Wimbledon 2017 controversies: From Bernard Tomic’s comments to sexist decisions by organisers

Wimbledon is never without controversies, and this time, they have already crept in with just halfway through the tournament. Here are the top five controversies that have rocked the tournament so far.

By: Express Web Desk | Published:July 11, 2017 7:10 pm
Wimbledon 2017, Bernard Tomic, Brad Gilbert, Andy Roddick, Kei Nishikori Defenders of Bernard Tomic have said he has been attacked for being honest and that other players sometimes feel the same. (Source: File)

Wimbledon 2017 saw an exciting Manic Monday with thrilling matches that included the longest match of the tournament so far, amazing shots and major upsets. Wimbledon is never without controversies, and this time, they have already crept in with just halfway through the tournament.

Here are the top five controversies that have rocked the tournament so far:

Bernard Tomic’s comments

Australian Bernard Tomic earned the ire of his country as well as the tennis fraternity when he claimed that he has fallen out of love with the game and does not care anymore about how he performs after he made a first-round exit at Wimbledon on Tuesday as he was comprehensively beaten 6-4, 6-3, 6-4 by Mischa Zverev.

Poor grass quality

Andy Murray, Roger Federer have been among the tennis players to complain about the quality of grass at Wimbledon. The unusually hot weather throughout the first week is mostly the reason behind the poor grass quality. Kristina Mladenovic has claimed players are at risk of injury while Murray said that the courts were not as good as the previous years.

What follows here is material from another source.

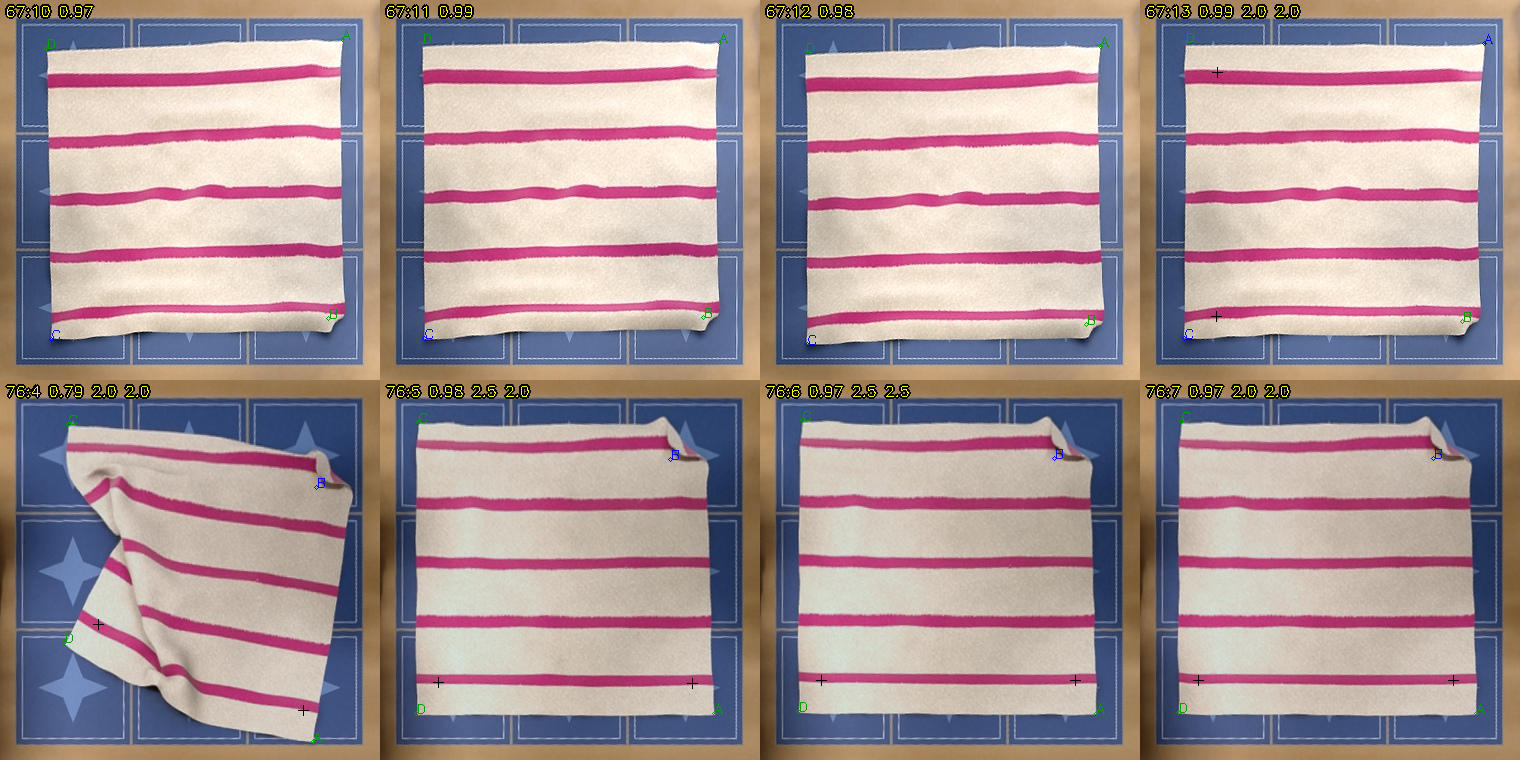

Wimbledon officials accused of sexism

Wimbledon officials came under fire on Monday when they gave preference to men’s matches on biggest courts during Manic Monday as only Venus Williams and Johanna Konta played on Centre Court. “I wouldn’t say it’s favouritism. I’d just say it’s taking the marquee matches. In the end it’s not about male/female, it’s about which matches you think are the ones the public and the broadcasters would like to see. It’s about who are the star players at the time,” said chief executive Richard Lewis.

Wimbledon organisers chose to showcase the “Big Four” men over women’s top players.